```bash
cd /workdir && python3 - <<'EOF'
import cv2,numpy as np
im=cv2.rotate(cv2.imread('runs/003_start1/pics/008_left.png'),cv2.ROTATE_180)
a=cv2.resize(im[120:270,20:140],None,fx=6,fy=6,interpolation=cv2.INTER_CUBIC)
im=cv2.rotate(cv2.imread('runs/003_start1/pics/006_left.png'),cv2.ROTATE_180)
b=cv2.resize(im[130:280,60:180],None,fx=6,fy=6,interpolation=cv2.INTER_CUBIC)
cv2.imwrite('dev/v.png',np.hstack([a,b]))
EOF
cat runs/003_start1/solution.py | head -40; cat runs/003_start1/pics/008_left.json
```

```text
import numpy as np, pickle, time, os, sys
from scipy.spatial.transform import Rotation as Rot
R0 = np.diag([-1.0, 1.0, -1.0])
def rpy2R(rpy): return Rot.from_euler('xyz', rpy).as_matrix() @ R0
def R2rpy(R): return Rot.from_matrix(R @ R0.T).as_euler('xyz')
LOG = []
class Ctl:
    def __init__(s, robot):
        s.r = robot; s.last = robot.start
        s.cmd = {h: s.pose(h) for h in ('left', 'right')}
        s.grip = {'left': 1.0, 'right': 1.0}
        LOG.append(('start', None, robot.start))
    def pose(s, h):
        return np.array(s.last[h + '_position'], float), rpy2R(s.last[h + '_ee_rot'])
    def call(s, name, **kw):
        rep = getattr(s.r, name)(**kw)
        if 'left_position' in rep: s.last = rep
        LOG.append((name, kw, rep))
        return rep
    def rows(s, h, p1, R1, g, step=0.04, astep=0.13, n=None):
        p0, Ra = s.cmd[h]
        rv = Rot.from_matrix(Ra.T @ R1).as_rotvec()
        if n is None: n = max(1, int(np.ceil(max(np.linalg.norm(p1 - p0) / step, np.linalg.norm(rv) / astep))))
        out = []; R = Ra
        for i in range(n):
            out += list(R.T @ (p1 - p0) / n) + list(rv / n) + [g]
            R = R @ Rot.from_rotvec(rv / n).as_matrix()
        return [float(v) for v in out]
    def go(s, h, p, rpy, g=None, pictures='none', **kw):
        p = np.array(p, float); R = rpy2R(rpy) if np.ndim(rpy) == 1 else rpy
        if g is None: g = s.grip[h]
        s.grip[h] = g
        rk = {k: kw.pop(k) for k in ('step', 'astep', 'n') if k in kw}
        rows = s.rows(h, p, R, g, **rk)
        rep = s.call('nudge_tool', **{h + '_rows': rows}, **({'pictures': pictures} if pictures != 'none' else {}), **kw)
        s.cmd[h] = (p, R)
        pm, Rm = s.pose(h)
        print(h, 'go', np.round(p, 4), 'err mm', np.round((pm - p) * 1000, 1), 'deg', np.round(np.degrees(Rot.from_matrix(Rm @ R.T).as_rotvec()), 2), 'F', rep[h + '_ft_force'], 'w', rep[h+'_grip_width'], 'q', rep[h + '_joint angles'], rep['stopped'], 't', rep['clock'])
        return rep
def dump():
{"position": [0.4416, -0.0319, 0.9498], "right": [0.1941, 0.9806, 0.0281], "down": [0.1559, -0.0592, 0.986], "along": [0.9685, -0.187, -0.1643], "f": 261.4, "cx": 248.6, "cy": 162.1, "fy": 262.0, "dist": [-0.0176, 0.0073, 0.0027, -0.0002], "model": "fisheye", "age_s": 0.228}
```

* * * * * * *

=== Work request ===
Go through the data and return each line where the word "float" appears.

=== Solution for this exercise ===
        return np.array(s.last[h + '_position'], float), rpy2R(s.last[h + '_ee_rot'])
        return [float(v) for v in out]
        p = np.array(p, float); R = rpy2R(rpy) if np.ndim(rpy) == 1 else rpy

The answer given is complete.